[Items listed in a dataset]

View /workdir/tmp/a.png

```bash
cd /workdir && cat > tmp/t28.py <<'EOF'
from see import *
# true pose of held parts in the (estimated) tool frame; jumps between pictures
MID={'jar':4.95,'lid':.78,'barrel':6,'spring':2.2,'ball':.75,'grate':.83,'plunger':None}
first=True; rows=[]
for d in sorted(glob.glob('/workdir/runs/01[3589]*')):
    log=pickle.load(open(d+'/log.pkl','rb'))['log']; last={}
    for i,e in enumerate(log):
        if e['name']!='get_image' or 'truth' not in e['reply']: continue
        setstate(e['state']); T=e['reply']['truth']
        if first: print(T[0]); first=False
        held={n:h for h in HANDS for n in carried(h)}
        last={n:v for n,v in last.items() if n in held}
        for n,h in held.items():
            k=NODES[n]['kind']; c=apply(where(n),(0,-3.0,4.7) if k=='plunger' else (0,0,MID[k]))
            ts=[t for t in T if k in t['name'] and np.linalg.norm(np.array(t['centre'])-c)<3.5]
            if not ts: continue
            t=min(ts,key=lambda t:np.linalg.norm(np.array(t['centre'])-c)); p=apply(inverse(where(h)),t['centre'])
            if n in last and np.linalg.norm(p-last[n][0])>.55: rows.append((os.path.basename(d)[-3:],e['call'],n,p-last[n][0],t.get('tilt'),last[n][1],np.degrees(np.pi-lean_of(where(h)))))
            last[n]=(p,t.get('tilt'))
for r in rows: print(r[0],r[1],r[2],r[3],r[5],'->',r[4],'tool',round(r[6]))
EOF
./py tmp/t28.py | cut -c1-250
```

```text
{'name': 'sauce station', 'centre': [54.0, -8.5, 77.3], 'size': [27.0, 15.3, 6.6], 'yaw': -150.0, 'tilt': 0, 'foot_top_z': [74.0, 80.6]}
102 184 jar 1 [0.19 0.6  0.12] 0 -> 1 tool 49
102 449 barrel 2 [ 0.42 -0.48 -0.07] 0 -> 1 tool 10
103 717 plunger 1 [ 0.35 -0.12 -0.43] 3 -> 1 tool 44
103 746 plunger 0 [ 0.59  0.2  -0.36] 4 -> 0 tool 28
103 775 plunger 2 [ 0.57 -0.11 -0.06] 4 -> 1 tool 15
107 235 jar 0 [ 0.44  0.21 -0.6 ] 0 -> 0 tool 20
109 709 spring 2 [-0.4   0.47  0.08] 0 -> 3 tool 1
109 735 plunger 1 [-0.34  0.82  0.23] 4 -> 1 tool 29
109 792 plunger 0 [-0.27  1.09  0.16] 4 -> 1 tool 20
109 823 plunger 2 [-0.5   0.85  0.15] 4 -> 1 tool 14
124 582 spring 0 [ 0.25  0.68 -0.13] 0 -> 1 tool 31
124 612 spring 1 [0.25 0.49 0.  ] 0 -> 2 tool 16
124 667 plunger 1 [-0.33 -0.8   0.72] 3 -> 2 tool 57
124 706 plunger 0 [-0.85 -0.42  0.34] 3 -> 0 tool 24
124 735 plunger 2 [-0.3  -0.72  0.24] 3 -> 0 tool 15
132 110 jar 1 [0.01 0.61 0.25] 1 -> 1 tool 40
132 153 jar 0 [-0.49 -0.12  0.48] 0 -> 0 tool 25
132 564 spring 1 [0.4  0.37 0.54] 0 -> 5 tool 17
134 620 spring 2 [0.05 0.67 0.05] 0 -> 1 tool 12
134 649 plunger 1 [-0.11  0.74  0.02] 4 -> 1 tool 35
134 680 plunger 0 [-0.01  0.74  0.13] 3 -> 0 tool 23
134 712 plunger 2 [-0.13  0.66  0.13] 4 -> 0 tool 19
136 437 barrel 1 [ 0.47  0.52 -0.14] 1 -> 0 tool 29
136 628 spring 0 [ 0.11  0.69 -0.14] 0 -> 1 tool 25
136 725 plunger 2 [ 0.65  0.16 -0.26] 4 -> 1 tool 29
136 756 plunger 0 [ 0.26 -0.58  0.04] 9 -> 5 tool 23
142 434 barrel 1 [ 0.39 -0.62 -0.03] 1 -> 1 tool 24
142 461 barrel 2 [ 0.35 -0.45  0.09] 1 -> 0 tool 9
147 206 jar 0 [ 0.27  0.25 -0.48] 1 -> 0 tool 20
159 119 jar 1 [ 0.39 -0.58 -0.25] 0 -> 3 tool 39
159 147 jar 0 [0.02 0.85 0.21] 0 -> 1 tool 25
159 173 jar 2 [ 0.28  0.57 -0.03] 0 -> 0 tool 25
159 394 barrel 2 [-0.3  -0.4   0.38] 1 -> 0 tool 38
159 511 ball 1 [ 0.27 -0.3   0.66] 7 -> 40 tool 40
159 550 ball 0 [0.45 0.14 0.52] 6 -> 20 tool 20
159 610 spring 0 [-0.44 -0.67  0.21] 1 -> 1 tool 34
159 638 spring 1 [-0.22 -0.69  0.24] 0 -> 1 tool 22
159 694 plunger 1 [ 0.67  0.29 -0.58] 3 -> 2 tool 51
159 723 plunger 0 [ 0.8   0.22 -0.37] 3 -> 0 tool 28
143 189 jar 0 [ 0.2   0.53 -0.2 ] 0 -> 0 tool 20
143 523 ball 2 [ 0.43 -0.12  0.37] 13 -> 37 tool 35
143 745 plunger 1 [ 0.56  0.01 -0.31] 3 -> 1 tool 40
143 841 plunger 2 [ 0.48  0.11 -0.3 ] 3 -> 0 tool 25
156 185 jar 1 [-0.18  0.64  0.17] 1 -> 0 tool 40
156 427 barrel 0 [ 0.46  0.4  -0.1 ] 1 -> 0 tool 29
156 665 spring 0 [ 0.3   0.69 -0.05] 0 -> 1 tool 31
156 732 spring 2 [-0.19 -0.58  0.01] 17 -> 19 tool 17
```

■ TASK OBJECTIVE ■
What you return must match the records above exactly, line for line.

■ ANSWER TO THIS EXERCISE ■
View /workdir/tmp/a.png

```bash
cd /workdir && cat > tmp/t28.py <<'EOF'
from see import *
# true pose of held parts in the (estimated) tool frame; jumps between pictures
MID={'jar':4.95,'lid':.78,'barrel':6,'spring':2.2,'ball':.75,'grate':.83,'plunger':None}
first=True; rows=[]
for d in sorted(glob.glob('/workdir/runs/01[3589]*')):
    log=pickle.load(open(d+'/log.pkl','rb'))['log']; last={}
    for i,e in enumerate(log):
        if e['name']!='get_image' or 'truth' not in e['reply']: continue
        setstate(e['state']); T=e['reply']['truth']
        if first: print(T[0]); first=False
        held={n:h for h in HANDS for n in carried(h)}
        last={n:v for n,v in last.items() if n in held}
        for n,h in held.items():
            k=NODES[n]['kind']; c=apply(where(n),(0,-3.0,4.7) if k=='plunger' else (0,0,MID[k]))
            ts=[t for t in T if k in t['name'] and np.linalg.norm(np.array(t['centre'])-c)<3.5]
            if not ts: continue
            t=min(ts,key=lambda t:np.linalg.norm(np.array(t['centre'])-c)); p=apply(inverse(where(h)),t['centre'])
            if n in last and np.linalg.norm(p-last[n][0])>.55: rows.append((os.path.basename(d)[-3:],e['call'],n,p-last[n][0],t.get('tilt'),last[n][1],np.degrees(np.pi-lean_of(where(h)))))
            last[n]=(p,t.get('tilt'))
for r in rows: print(r[0],r[1],r[2],r[3],r[5],'->',r[4],'tool',round(r[6]))
EOF
./py tmp/t28.py | cut -c1-250
```

```text
{'name': 'sauce station', 'centre': [54.0, -8.5, 77.3], 'size': [27.0, 15.3, 6.6], 'yaw': -150.0, 'tilt': 0, 'foot_top_z': [74.0, 80.6]}
102 184 jar 1 [0.19 0.6  0.12] 0 -> 1 tool 49
102 449 barrel 2 [ 0.42 -0.48 -0.07] 0 -> 1 tool 10
103 717 plunger 1 [ 0.35 -0.12 -0.43] 3 -> 1 tool 44
103 746 plunger 0 [ 0.59  0.2  -0.36] 4 -> 0 tool 28
103 775 plunger 2 [ 0.57 -0.11 -0.06] 4 -> 1 tool 15
107 235 jar 0 [ 0.44  0.21 -0.6 ] 0 -> 0 tool 20
109 709 spring 2 [-0.4   0.47  0.08] 0 -> 3 tool 1
109 735 plunger 1 [-0.34  0.82  0.23] 4 -> 1 tool 29
109 792 plunger 0 [-0.27  1.09  0.16] 4 -> 1 tool 20
109 823 plunger 2 [-0.5   0.85  0.15] 4 -> 1 tool 14
124 582 spring 0 [ 0.25  0.68 -0.13] 0 -> 1 tool 31
124 612 spring 1 [0.25 0.49 0.  ] 0 -> 2 tool 16
124 667 plunger 1 [-0.33 -0.8   0.72] 3 -> 2 tool 57
124 706 plunger 0 [-0.85 -0.42  0.34] 3 -> 0 tool 24
124 735 plunger 2 [-0.3  -0.72  0.24] 3 -> 0 tool 15
132 110 jar 1 [0.01 0.61 0.25] 1 -> 1 tool 40
132 153 jar 0 [-0.49 -0.12  0.48] 0 -> 0 tool 25
132 564 spring 1 [0.4  0.37 0.54] 0 -> 5 tool 17
134 620 spring 2 [0.05 0.67 0.05] 0 -> 1 tool 12
134 649 plunger 1 [-0.11  0.74  0.02] 4 -> 1 tool 35
134 680 plunger 0 [-0.01  0.74  0.13] 3 -> 0 tool 23
134 712 plunger 2 [-0.13  0.66  0.13] 4 -> 0 tool 19
136 437 barrel 1 [ 0.47  0.52 -0.14] 1 -> 0 tool 29
136 628 spring 0 [ 0.11  0.69 -0.14] 0 -> 1 tool 25
136 725 plunger 2 [ 0.65  0.16 -0.26] 4 -> 1 tool 29
136 756 plunger 0 [ 0.26 -0.58  0.04] 9 -> 5 tool 23
142 434 barrel 1 [ 0.39 -0.62 -0.03] 1 -> 1 tool 24
142 461 barrel 2 [ 0.35 -0.45  0.09] 1 -> 0 tool 9
147 206 jar 0 [ 0.27  0.25 -0.48] 1 -> 0 tool 20
159 119 jar 1 [ 0.39 -0.58 -0.25] 0 -> 3 tool 39
159 147 jar 0 [0.02 0.85 0.21] 0 -> 1 tool 25
159 173 jar 2 [ 0.28  0.57 -0.03] 0 -> 0 tool 25
159 394 barrel 2 [-0.3  -0.4   0.38] 1 -> 0 tool 38
159 511 ball 1 [ 0.27 -0.3   0.66] 7 -> 40 tool 40
159 550 ball 0 [0.45 0.14 0.52] 6 -> 20 tool 20
159 610 spring 0 [-0.44 -0.67  0.21] 1 -> 1 tool 34
159 638 spring 1 [-0.22 -0.69  0.24] 0 -> 1 tool 22
159 694 plunger 1 [ 0.67  0.29 -0.58] 3 -> 2 tool 51
159 723 plunger 0 [ 0.8   0.22 -0.37] 3 -> 0 tool 28
143 189 jar 0 [ 0.2   0.53 -0.2 ] 0 -> 0 tool 20
143 523 ball 2 [ 0.43 -0.12  0.37] 13 -> 37 tool 35
143 745 plunger 1 [ 0.56  0.01 -0.31] 3 -> 1 tool 40
143 841 plunger 2 [ 0.48  0.11 -0.3 ] 3 -> 0 tool 25
156 185 jar 1 [-0.18  0.64  0.17] 1 -> 0 tool 40
156 427 barrel 0 [ 0.46  0.4  -0.1 ] 1 -> 0 tool 29
156 665 spring 0 [ 0.3   0.69 -0.05] 0 -> 1 tool 31
156 732 spring 2 [-0.19 -0.58  0.01] 17 -> 19 tool 17
```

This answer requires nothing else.